The team of researchers from the Universidad Carlos III de Madrid, CIEMAT (Center for Energy, Environmental and Technological Research), and Hospital General Universitario Gregorio Marañón in Spain, in collaboration with the firm BioDan Group, has demonstrated that using the new 3D printing technology makes it possible to produce functional human skin.

This new human skin is one of the first living human organs created using bioprinting to be introduced to the marketplace. It replicates the natural structure of the skin, with the epidermis, stratum corneum and the dermis. This last layer consists of fibroblasts that produce collagen, the protein that gives elasticity and mechanical strength to the skin.

Bioinks are key to 3D bioprinting, according to researchers. When creating skin, injectors with biological components are used instead of cartridges and coloured inks. Dr. Juan Francisco del Cañizo, of the Hospital General Universitario Gregorio Marañón and Universidad Complutense de Madrid researcher, in a press release said, “knowing how to mix the biological components, in what conditions to work with them so that the cells don’t deteriorate, and how to correctly deposit the product is critical to the system.” The act of depositing these bioinks is controlled by a computer, which deposits them on a print bed in the precise order to produce the skin.

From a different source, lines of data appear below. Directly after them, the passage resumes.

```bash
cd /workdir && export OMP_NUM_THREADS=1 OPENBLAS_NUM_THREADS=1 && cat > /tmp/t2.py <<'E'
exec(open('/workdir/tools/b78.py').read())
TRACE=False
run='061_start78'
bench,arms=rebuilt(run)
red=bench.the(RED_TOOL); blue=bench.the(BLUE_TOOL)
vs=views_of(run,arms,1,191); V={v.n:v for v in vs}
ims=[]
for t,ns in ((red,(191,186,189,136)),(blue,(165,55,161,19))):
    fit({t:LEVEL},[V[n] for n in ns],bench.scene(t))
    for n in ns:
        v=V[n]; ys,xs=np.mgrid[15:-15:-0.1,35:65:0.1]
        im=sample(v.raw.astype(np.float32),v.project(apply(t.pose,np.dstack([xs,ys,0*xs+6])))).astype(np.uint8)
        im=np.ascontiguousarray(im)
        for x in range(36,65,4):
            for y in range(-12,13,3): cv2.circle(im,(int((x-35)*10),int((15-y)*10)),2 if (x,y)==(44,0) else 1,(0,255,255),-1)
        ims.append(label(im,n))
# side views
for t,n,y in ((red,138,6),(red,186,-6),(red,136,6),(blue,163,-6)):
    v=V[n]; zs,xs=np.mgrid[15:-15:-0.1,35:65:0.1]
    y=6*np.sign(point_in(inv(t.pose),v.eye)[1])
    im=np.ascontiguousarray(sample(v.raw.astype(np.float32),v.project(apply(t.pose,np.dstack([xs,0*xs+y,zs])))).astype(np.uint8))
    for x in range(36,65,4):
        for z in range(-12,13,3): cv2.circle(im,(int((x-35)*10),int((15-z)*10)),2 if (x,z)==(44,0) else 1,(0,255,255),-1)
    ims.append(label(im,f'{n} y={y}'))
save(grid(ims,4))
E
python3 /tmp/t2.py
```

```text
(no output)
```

The process for producing these tissues can be carried out in two ways: to produce allogeneic skin from a stock of cells, done on a large scale, for industrial processes; and to create autologous skin, which is made case-by-case from a patient’s own cells, for therapeutic use, such as in the treatment of severe burns.

“We use only human cells and components to produce skin that is bioactive and can generate its own human collagen, thereby avoiding the use of the animal collagen that is found in other methods,” the researchers noted.

This technique is being assessed by different European regulatory agencies to guarantee that the skin that is produced is adequate for use in transplants on burn patients and those with other skin problems. In addition, these tissues can be used to test pharmaceutical products, as well as cosmetics and consumer chemical products where current regulations require testing that does not use animals.